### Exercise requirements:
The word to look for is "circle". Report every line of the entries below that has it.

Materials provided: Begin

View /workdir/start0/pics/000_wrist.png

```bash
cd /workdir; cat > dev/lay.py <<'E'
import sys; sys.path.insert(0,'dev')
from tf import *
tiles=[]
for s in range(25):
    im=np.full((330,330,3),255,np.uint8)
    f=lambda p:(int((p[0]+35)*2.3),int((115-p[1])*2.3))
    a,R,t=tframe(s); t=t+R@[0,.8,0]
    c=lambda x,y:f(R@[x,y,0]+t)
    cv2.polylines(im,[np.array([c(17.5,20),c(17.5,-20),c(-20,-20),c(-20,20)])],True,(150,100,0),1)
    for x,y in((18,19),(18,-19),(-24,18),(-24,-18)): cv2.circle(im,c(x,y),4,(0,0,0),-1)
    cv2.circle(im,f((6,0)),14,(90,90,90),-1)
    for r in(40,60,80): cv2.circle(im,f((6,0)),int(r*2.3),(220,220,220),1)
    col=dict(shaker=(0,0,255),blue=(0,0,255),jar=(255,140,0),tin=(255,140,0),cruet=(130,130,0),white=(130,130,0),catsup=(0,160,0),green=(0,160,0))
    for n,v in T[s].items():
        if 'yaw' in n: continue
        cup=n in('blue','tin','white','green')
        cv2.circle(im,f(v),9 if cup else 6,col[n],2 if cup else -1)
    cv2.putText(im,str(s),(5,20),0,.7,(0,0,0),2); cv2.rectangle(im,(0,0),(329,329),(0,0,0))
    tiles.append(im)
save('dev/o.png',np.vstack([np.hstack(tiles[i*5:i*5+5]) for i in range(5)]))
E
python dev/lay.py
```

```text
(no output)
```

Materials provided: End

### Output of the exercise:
    for x,y in((18,19),(18,-19),(-24,18),(-24,-18)): cv2.circle(im,c(x,y),4,(0,0,0),-1)
    cv2.circle(im,f((6,0)),14,(90,90,90),-1)
    for r in(40,60,80): cv2.circle(im,f((6,0)),int(r*2.3),(220,220,220),1)
        cv2.circle(im,f(v),9 if cup else 6,col[n],2 if cup else -1)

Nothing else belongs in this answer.